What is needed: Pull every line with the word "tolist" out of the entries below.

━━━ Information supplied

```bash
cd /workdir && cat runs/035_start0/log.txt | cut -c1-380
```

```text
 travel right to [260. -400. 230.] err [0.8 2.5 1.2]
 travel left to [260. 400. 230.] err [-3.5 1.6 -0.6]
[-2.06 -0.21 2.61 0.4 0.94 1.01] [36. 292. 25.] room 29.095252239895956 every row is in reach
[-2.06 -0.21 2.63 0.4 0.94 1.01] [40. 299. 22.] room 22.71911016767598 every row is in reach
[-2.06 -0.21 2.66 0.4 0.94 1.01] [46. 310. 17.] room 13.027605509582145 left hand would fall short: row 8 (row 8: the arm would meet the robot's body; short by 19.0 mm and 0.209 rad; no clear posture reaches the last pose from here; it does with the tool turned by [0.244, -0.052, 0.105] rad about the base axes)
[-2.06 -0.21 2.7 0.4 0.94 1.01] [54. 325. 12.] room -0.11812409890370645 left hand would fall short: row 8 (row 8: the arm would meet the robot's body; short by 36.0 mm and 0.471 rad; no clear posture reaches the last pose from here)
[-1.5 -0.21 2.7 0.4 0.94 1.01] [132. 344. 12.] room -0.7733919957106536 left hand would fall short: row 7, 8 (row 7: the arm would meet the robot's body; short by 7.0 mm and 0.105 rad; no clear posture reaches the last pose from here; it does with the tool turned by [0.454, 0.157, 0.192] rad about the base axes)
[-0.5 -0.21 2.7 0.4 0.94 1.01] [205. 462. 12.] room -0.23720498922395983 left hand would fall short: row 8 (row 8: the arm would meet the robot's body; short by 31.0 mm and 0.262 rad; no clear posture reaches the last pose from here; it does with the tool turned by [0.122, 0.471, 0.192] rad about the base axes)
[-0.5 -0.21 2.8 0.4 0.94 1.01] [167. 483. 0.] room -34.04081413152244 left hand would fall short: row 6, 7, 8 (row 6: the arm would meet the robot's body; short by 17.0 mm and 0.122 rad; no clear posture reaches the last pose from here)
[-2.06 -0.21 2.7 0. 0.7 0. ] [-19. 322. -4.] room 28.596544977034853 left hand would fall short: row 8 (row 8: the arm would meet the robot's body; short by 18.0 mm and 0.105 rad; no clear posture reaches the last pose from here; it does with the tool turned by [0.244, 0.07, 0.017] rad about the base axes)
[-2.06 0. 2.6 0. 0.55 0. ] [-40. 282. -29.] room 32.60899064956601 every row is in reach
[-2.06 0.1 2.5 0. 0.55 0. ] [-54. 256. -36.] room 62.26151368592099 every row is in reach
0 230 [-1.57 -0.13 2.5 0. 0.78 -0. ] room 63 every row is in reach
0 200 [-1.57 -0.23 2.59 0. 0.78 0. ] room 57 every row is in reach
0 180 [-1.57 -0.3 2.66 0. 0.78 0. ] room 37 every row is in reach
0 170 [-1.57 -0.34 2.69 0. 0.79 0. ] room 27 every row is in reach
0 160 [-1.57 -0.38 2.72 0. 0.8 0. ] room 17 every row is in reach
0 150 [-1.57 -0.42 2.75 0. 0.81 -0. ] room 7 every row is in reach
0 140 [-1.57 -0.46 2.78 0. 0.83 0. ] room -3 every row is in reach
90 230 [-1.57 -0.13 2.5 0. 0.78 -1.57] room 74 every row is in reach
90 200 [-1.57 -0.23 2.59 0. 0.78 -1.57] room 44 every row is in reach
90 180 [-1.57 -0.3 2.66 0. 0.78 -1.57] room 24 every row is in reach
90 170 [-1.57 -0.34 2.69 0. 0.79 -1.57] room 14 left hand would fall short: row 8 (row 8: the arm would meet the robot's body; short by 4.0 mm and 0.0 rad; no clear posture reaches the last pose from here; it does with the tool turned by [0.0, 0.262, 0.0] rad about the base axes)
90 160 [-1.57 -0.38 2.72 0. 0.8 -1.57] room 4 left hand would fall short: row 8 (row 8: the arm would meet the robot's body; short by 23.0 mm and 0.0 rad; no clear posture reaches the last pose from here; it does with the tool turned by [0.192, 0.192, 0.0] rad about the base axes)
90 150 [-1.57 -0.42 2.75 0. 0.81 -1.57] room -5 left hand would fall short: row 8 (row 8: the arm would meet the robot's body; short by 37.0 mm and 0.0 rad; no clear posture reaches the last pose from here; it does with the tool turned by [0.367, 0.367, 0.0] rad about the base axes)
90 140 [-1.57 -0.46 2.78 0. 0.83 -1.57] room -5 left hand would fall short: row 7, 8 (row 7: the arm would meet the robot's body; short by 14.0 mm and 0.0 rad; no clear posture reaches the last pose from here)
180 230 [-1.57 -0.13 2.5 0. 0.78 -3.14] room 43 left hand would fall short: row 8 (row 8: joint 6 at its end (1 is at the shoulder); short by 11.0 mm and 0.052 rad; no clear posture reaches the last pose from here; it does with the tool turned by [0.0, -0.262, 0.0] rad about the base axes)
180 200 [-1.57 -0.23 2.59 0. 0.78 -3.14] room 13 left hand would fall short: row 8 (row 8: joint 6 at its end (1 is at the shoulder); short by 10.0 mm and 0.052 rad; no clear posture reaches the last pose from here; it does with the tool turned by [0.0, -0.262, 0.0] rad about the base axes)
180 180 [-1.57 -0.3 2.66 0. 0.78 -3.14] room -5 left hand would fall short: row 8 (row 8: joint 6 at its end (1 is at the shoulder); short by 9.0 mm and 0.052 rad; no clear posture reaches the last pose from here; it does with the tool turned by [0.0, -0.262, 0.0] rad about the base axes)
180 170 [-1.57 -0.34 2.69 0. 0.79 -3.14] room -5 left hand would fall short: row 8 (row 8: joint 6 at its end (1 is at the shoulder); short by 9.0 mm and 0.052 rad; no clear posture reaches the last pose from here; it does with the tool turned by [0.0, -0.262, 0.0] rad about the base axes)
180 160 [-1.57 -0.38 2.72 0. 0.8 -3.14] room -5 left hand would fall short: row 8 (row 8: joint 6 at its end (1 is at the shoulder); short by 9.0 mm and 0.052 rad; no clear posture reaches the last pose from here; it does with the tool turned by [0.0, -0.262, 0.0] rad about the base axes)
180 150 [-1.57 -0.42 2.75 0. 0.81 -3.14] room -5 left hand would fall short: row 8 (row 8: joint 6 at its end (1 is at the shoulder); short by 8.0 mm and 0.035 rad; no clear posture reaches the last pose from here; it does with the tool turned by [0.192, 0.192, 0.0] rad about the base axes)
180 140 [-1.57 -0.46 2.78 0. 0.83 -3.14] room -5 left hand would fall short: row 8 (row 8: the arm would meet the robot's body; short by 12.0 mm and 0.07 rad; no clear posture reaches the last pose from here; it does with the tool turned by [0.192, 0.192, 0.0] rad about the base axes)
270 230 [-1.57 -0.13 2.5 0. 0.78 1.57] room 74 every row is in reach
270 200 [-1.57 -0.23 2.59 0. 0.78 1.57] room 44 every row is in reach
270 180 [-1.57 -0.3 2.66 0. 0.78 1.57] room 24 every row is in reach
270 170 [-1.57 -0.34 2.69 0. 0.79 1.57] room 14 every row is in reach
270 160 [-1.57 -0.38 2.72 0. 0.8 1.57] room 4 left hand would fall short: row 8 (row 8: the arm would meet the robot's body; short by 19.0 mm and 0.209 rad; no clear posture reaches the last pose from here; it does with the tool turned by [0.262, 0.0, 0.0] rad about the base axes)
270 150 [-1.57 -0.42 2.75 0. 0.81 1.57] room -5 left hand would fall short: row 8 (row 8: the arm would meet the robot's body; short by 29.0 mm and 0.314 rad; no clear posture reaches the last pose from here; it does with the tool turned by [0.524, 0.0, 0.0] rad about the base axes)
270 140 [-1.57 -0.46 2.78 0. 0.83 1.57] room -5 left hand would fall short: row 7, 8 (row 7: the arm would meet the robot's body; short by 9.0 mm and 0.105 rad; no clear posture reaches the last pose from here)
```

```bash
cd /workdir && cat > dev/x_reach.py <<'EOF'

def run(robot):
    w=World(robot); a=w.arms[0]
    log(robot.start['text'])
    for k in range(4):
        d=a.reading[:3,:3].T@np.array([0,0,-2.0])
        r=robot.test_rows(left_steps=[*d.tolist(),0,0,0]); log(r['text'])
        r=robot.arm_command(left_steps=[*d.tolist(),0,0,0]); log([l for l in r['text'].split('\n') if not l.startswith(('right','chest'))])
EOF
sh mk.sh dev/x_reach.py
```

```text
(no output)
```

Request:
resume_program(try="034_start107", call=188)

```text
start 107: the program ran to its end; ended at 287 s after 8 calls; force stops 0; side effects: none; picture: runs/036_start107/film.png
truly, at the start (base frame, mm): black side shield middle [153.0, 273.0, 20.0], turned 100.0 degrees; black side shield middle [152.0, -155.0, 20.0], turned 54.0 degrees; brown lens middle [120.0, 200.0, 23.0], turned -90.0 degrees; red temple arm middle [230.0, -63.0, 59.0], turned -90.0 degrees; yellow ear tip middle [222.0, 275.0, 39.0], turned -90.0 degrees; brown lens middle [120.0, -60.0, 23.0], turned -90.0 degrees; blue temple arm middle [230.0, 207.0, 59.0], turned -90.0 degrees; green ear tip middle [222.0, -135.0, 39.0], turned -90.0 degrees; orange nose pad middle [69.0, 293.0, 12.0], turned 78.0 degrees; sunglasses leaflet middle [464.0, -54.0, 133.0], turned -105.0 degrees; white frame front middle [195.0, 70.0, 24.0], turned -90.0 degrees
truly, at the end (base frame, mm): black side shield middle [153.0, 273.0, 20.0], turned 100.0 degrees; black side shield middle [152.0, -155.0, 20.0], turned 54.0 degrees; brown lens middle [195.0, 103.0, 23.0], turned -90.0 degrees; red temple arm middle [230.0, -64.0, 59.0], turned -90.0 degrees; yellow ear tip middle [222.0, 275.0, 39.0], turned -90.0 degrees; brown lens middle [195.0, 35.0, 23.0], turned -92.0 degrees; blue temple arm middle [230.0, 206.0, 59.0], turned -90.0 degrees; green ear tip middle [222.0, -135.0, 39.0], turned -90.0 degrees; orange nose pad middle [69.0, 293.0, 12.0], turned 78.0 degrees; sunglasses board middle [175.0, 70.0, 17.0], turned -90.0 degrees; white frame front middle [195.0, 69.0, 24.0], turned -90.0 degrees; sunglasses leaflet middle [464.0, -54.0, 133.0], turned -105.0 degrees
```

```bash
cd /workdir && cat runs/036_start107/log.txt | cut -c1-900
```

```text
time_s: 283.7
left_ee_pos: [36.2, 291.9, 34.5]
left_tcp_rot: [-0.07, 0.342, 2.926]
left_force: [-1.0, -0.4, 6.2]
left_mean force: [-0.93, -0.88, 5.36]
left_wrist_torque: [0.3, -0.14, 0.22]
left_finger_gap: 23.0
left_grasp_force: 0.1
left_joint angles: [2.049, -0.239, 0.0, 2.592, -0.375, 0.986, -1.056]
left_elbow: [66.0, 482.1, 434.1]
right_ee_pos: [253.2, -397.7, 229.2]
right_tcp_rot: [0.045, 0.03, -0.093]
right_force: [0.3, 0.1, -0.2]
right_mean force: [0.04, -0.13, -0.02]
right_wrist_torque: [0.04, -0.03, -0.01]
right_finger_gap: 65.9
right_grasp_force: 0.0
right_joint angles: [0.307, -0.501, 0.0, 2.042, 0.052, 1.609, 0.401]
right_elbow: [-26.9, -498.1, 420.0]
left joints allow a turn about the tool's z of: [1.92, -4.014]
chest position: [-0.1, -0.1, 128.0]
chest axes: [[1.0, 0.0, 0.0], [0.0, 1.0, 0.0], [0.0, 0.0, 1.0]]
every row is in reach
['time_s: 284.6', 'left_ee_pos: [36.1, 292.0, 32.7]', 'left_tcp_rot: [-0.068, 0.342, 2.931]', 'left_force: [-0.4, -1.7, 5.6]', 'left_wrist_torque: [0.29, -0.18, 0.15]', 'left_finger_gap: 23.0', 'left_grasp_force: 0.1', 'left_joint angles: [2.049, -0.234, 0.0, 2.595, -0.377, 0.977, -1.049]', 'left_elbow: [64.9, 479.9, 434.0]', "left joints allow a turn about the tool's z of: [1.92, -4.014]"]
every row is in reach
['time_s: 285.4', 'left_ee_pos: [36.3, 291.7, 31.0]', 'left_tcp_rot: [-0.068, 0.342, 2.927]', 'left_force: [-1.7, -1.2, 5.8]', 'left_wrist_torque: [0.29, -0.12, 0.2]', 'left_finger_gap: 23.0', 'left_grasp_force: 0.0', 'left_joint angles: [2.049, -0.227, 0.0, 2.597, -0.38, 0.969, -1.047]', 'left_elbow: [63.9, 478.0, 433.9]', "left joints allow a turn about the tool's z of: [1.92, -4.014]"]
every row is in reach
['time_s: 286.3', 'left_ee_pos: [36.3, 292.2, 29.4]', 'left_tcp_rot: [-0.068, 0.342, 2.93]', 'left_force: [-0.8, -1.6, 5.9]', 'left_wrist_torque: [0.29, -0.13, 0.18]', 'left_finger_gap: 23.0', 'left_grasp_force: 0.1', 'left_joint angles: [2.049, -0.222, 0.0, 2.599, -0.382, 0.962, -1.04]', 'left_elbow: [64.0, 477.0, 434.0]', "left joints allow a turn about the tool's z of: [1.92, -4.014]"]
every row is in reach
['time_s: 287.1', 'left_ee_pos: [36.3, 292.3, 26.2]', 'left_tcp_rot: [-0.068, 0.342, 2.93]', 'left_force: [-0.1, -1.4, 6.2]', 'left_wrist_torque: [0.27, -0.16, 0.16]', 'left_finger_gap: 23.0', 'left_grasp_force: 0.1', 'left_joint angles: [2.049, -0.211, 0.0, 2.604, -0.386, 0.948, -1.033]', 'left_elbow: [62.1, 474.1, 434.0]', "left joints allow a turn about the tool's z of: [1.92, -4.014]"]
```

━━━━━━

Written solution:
        r=robot.test_rows(left_steps=[*d.tolist(),0,0,0]); log(r['text'])
        r=robot.arm_command(left_steps=[*d.tolist(),0,0,0]); log([l for l in r['text'].split('\n') if not l.startswith(('right','chest'))])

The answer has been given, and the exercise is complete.